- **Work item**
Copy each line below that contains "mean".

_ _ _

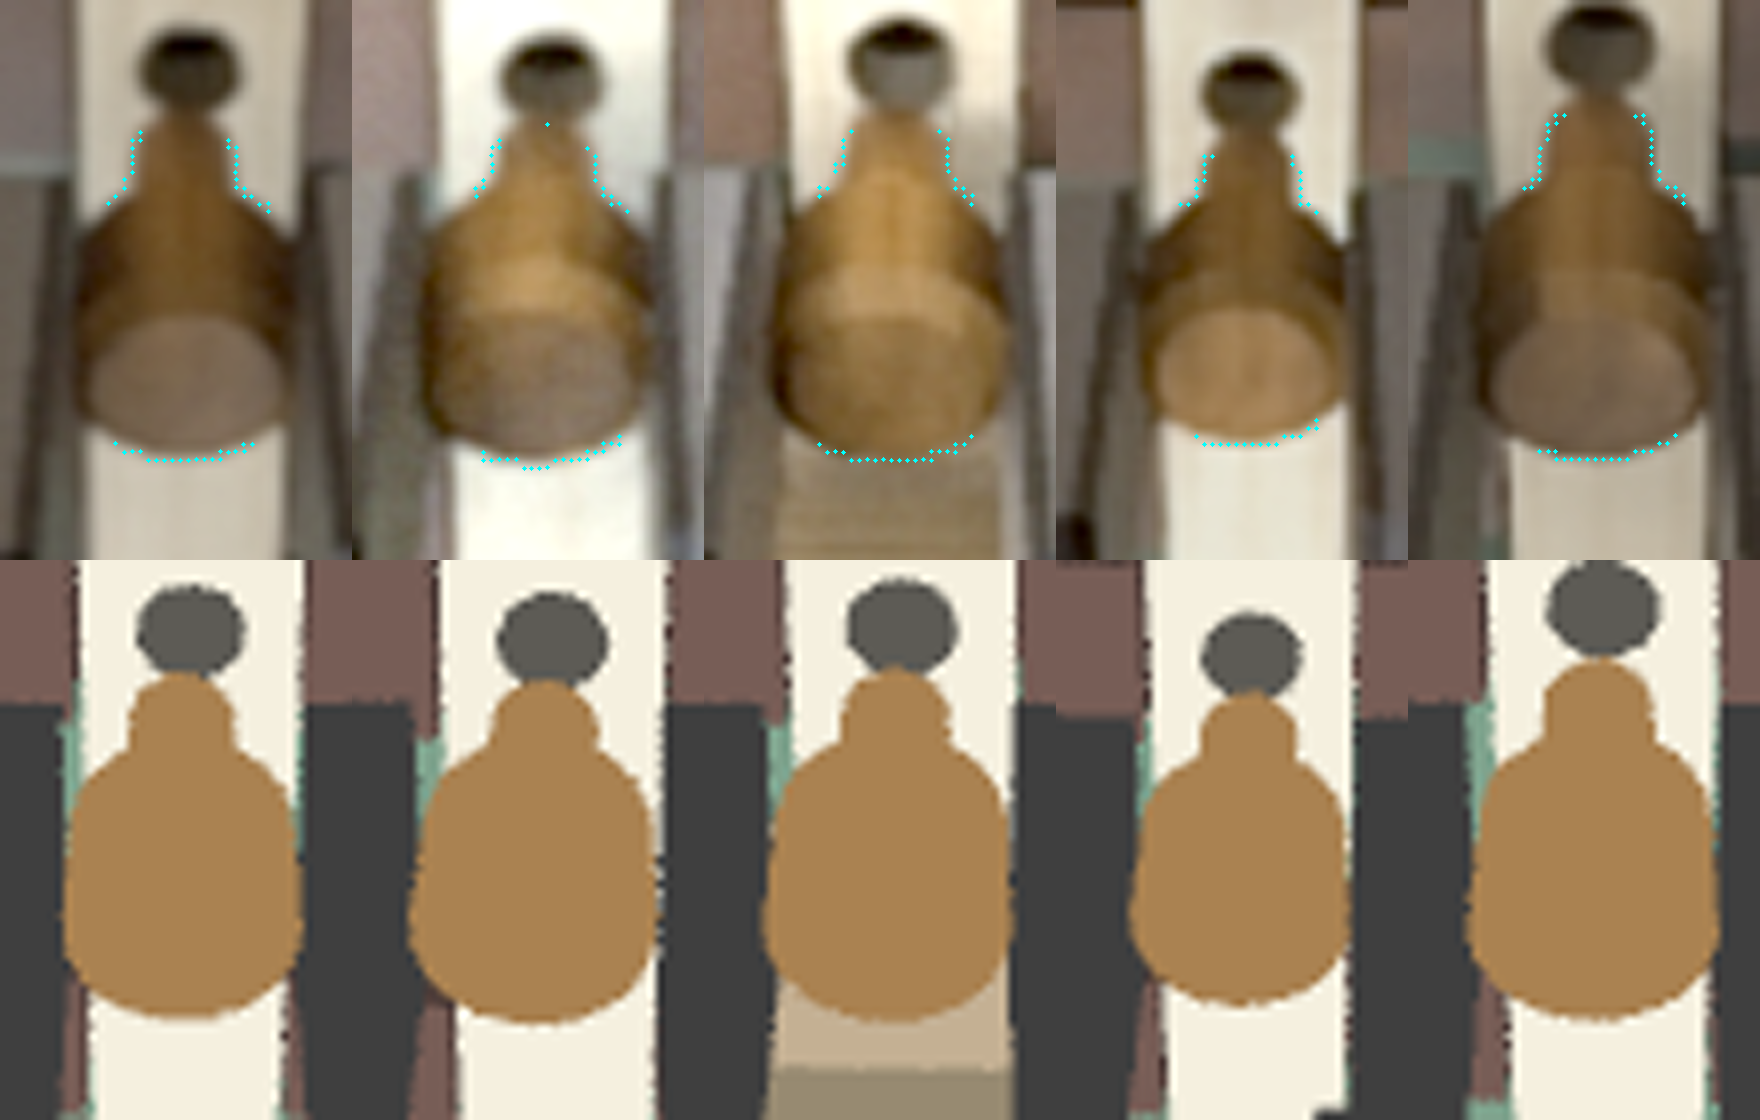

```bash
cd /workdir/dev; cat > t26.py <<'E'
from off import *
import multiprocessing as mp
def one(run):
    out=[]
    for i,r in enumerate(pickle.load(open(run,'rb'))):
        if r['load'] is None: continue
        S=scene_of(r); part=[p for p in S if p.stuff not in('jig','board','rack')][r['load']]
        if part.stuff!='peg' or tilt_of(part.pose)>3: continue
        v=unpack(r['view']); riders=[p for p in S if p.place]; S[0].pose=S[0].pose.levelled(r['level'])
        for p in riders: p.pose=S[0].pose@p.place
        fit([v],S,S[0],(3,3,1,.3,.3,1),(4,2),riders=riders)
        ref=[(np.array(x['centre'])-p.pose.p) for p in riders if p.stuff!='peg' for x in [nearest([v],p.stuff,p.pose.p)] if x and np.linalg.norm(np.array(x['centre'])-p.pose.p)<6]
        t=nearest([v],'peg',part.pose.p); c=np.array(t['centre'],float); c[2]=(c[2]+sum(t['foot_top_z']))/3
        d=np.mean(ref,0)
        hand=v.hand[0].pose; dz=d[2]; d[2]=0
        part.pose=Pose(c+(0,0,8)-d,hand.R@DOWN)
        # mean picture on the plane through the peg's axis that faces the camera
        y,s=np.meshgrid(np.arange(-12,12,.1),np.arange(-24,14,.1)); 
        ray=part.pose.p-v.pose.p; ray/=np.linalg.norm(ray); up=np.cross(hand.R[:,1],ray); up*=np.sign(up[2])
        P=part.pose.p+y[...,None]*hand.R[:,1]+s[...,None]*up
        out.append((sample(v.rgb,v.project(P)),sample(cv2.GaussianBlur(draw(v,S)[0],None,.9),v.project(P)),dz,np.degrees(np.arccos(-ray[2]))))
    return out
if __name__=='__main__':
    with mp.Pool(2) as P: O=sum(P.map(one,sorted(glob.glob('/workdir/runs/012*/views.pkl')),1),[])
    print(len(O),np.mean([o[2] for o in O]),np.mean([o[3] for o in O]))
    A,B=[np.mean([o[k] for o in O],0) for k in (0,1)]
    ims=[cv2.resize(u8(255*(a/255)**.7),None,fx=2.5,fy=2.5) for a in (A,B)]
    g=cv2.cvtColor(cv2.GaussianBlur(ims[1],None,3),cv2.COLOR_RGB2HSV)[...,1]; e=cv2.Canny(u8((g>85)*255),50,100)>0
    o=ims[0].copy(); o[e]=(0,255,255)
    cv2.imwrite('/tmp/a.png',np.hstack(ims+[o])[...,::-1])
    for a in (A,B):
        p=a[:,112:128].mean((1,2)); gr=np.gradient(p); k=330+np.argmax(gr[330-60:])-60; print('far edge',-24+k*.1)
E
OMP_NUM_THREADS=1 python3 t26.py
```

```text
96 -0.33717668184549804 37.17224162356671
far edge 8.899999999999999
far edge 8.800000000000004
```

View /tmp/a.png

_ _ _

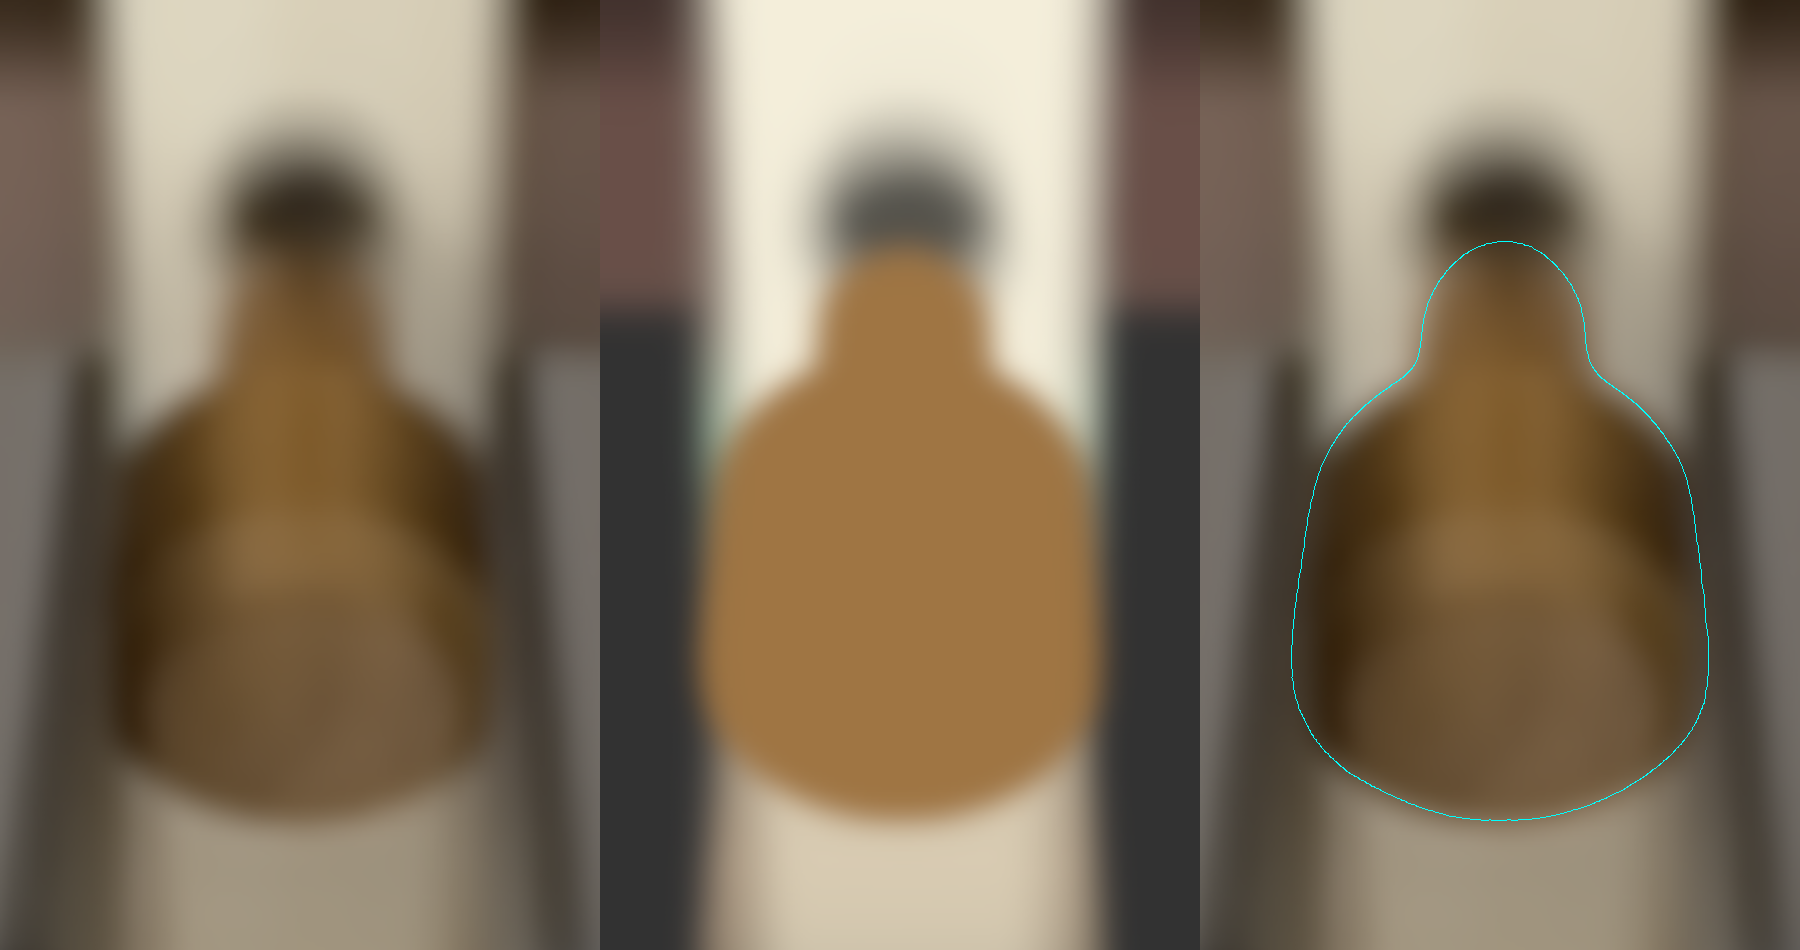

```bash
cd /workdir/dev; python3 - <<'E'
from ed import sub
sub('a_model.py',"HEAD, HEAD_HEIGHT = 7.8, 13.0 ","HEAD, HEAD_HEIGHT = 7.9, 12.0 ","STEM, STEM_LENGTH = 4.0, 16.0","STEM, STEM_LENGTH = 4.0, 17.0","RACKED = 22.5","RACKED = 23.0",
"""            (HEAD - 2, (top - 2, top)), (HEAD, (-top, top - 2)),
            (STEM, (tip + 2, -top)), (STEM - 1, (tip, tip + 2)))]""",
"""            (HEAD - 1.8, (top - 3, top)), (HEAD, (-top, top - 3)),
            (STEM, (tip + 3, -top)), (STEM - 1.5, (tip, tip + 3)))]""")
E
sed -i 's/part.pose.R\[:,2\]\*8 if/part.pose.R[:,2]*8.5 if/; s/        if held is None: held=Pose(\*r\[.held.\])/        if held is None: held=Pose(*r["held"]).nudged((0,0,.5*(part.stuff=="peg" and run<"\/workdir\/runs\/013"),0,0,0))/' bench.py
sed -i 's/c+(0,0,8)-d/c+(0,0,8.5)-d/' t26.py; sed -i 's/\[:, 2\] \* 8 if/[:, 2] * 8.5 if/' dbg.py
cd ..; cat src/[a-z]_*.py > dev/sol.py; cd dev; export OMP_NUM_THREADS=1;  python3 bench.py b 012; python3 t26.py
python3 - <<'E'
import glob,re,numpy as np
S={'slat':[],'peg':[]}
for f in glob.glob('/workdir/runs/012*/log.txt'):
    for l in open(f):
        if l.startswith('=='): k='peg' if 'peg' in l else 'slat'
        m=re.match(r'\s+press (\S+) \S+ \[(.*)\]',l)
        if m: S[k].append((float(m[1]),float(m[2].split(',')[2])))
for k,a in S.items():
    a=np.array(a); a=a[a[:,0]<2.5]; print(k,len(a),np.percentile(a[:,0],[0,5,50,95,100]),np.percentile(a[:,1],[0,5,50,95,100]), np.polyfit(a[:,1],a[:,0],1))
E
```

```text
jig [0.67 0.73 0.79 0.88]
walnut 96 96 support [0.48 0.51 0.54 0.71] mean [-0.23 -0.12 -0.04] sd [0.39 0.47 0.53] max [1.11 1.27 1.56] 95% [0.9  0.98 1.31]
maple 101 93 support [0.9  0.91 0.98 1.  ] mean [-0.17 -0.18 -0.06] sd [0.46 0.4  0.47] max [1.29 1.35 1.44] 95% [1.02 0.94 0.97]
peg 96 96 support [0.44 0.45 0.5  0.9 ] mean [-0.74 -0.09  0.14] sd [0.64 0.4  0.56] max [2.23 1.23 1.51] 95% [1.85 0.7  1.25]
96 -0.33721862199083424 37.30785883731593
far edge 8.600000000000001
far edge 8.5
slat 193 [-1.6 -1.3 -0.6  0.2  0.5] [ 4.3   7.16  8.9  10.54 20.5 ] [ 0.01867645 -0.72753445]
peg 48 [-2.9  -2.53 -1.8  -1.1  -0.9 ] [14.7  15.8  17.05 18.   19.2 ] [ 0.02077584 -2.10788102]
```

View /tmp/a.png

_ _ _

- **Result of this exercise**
        d=np.mean(ref,0)
        # mean picture on the plane through the peg's axis that faces the camera
    print(len(O),np.mean([o[2] for o in O]),np.mean([o[3] for o in O]))
    A,B=[np.mean([o[k] for o in O],0) for k in (0,1)]
        p=a[:,112:128].mean((1,2)); gr=np.gradient(p); k=330+np.argmax(gr[330-60:])-60; print('far edge',-24+k*.1)
walnut 96 96 support [0.48 0.51 0.54 0.71] mean [-0.23 -0.12 -0.04] sd [0.39 0.47 0.53] max [1.11 1.27 1.56] 95% [0.9  0.98 1.31]
maple 101 93 support [0.9  0.91 0.98 1.  ] mean [-0.17 -0.18 -0.06] sd [0.46 0.4  0.47] max [1.29 1.35 1.44] 95% [1.02 0.94 0.97]
peg 96 96 support [0.44 0.45 0.5  0.9 ] mean [-0.74 -0.09  0.14] sd [0.64 0.4  0.56] max [2.23 1.23 1.51] 95% [1.85 0.7  1.25]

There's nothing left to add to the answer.